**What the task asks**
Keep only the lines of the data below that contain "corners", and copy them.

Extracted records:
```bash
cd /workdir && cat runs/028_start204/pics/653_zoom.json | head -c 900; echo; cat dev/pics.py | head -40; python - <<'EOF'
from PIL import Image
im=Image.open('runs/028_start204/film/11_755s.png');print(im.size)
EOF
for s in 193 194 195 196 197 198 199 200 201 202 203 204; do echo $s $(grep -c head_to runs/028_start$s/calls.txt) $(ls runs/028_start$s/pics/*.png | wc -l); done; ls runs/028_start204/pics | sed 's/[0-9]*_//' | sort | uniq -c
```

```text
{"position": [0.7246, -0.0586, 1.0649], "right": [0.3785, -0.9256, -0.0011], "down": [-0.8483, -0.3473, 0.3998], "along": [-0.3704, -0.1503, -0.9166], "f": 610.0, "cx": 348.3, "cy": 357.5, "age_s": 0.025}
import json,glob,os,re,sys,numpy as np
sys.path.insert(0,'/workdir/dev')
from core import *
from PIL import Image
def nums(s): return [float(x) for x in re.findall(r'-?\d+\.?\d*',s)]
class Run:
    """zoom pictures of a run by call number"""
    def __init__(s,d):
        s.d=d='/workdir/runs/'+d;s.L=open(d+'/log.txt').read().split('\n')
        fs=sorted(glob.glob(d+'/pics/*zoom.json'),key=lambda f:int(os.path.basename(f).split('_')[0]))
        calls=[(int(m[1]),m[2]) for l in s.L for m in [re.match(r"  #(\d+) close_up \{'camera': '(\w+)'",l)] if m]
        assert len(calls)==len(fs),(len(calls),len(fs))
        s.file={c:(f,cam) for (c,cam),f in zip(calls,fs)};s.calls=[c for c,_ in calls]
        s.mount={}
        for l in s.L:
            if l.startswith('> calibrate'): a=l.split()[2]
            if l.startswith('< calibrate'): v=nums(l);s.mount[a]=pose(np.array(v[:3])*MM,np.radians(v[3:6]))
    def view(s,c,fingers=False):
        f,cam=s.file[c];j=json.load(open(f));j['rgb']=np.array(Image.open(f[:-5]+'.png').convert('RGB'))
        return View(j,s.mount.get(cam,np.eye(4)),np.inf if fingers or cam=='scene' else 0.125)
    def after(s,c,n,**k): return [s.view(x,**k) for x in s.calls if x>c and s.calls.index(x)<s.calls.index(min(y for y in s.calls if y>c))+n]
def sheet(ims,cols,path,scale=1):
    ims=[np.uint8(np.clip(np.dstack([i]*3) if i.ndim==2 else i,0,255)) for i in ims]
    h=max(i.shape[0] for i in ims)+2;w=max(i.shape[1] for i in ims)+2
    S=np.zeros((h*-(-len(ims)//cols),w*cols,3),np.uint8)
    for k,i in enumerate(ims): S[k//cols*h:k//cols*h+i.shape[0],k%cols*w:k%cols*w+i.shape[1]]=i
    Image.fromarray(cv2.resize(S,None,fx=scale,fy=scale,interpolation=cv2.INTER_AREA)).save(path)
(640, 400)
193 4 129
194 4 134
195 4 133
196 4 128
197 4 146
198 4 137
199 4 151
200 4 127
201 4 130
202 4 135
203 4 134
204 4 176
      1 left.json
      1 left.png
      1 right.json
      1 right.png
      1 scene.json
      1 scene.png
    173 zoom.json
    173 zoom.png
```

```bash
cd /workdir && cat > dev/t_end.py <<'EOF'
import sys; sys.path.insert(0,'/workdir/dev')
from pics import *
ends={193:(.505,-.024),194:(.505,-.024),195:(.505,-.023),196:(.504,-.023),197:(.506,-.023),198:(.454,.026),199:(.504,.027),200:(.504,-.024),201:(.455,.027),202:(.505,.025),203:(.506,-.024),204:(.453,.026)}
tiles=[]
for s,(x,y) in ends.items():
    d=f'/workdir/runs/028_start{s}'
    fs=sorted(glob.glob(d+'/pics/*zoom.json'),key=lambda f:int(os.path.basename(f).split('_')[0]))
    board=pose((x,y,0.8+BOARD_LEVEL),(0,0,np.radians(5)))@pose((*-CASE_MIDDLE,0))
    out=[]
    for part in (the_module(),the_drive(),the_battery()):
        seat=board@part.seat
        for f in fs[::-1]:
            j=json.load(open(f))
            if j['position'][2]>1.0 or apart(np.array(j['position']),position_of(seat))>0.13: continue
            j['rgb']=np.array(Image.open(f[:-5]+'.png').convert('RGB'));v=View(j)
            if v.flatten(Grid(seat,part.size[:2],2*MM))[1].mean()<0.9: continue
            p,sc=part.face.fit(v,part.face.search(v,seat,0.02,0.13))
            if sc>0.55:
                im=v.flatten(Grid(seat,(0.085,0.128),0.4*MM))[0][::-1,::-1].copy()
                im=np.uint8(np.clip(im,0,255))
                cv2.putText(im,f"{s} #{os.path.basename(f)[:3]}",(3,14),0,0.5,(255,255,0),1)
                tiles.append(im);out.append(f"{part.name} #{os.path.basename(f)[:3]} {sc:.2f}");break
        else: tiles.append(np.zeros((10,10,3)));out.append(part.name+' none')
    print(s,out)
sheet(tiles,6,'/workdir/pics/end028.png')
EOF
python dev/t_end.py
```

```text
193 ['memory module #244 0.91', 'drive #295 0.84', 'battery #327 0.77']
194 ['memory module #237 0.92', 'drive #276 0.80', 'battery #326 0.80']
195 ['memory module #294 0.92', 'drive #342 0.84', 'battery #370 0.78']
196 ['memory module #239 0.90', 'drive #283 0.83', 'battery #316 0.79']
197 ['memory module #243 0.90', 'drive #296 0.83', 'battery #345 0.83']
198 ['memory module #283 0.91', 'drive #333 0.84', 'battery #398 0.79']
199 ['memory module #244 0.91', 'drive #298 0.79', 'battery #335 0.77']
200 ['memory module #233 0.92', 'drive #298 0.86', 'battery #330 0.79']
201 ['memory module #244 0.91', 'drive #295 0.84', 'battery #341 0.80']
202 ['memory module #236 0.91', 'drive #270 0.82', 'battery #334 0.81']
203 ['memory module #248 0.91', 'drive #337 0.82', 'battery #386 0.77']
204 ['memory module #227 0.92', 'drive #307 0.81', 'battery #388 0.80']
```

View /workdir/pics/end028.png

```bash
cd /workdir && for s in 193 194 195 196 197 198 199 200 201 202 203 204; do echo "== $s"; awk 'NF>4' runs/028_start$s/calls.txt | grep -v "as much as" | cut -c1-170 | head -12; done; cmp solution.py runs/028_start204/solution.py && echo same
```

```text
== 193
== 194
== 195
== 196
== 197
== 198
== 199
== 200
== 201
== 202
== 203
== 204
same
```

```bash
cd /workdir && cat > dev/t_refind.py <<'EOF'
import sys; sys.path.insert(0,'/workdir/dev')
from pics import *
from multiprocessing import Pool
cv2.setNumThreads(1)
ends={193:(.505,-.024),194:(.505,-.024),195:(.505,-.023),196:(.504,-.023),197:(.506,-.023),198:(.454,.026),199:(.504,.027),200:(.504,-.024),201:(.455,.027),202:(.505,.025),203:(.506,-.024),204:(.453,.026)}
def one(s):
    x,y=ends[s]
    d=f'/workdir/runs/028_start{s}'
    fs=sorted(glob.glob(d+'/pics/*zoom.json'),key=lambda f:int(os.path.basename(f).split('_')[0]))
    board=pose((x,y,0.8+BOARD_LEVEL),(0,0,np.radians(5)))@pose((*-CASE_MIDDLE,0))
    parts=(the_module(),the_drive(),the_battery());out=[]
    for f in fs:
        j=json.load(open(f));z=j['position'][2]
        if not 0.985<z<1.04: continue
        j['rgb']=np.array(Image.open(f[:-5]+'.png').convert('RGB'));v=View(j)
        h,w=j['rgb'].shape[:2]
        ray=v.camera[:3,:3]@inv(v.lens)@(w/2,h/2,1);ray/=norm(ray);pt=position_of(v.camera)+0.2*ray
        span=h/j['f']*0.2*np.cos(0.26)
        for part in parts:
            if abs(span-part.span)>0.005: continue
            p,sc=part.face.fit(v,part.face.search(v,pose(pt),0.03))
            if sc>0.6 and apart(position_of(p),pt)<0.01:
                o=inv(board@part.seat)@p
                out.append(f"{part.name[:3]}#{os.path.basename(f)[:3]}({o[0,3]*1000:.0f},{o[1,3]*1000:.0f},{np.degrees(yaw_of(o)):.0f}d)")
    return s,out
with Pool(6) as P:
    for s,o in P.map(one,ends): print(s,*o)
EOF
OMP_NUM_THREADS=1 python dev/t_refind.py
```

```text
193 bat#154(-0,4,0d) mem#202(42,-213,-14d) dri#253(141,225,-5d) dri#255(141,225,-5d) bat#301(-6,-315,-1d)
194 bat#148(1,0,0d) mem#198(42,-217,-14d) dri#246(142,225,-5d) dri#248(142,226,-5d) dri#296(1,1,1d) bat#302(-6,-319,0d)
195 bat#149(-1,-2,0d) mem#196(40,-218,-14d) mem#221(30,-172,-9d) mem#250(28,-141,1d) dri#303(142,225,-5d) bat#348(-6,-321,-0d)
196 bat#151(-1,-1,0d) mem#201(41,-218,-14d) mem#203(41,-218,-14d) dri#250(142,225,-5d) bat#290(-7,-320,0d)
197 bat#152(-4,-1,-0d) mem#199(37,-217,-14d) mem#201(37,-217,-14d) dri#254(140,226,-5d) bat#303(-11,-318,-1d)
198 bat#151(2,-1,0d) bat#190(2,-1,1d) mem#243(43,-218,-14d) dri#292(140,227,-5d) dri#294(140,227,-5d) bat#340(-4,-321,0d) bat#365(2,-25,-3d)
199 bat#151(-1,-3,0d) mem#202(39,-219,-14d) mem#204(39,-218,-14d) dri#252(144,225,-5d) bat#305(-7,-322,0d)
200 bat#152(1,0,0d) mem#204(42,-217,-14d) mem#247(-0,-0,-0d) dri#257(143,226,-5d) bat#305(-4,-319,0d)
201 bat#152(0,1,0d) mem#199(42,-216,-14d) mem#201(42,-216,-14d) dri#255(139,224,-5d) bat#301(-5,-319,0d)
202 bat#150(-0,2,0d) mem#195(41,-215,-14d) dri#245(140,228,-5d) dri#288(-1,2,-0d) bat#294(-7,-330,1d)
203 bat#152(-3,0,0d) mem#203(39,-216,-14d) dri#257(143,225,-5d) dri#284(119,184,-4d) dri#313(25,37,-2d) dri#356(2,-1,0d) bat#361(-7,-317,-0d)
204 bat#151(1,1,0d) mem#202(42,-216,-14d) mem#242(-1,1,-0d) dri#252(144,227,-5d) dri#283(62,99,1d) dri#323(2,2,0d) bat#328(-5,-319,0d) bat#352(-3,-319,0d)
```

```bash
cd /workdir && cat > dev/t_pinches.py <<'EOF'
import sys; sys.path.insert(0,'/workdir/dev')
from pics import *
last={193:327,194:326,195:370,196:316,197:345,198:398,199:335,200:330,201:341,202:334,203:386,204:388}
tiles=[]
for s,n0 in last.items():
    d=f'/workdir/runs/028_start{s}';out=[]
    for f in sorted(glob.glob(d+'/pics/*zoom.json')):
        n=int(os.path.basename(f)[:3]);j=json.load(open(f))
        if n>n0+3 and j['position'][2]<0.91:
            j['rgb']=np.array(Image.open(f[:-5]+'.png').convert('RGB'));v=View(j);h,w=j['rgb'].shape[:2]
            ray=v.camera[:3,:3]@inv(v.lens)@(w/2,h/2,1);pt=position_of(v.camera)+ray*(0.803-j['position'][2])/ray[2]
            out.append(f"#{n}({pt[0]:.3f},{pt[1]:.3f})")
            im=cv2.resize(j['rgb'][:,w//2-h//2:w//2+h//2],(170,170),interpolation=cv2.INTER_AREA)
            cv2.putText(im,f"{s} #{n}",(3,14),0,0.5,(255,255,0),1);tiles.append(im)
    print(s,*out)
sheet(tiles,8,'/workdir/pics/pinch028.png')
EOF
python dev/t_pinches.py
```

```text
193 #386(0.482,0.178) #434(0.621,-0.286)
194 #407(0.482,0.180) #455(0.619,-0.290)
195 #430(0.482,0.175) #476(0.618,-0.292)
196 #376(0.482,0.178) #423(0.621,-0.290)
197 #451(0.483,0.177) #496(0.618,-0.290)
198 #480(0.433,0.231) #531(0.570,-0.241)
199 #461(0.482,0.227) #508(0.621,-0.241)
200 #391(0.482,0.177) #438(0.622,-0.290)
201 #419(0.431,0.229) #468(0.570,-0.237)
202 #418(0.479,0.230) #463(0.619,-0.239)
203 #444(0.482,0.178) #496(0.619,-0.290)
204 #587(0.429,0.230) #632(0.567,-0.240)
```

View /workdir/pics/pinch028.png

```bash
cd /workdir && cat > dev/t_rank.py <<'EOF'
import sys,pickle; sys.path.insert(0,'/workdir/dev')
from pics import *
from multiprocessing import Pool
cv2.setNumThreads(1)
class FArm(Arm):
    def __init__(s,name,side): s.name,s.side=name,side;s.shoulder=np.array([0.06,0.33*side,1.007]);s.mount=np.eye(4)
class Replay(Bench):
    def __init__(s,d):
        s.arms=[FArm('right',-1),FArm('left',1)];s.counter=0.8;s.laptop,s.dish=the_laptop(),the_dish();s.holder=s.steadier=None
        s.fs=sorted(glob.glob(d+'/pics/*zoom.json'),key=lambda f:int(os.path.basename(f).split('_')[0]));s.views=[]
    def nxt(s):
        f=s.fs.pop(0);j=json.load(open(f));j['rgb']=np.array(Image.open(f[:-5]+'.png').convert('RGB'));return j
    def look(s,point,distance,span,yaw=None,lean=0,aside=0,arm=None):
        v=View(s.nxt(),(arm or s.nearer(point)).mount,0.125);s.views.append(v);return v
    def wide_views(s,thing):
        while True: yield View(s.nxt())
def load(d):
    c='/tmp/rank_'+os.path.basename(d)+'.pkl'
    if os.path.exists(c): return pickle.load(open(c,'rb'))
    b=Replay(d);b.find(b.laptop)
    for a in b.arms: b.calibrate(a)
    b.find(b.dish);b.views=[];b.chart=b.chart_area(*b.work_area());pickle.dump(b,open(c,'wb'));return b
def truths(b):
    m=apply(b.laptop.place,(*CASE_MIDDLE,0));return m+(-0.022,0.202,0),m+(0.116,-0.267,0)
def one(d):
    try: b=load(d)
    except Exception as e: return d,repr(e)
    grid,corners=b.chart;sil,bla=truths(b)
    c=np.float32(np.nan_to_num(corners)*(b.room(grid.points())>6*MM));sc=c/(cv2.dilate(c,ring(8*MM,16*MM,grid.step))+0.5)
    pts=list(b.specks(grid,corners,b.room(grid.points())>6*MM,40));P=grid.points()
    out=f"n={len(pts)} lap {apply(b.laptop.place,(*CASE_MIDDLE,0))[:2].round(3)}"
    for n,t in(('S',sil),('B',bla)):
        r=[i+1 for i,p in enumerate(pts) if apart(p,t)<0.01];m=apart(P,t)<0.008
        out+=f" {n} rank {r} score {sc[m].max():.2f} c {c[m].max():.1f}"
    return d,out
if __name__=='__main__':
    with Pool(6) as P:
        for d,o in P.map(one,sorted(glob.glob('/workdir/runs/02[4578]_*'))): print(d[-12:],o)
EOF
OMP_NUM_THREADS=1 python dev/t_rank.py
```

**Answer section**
    grid,corners=b.chart;sil,bla=truths(b)
    c=np.float32(np.nan_to_num(corners)*(b.room(grid.points())>6*MM));sc=c/(cv2.dilate(c,ring(8*MM,16*MM,grid.step))+0.5)
    pts=list(b.specks(grid,corners,b.room(grid.points())>6*MM,40));P=grid.points()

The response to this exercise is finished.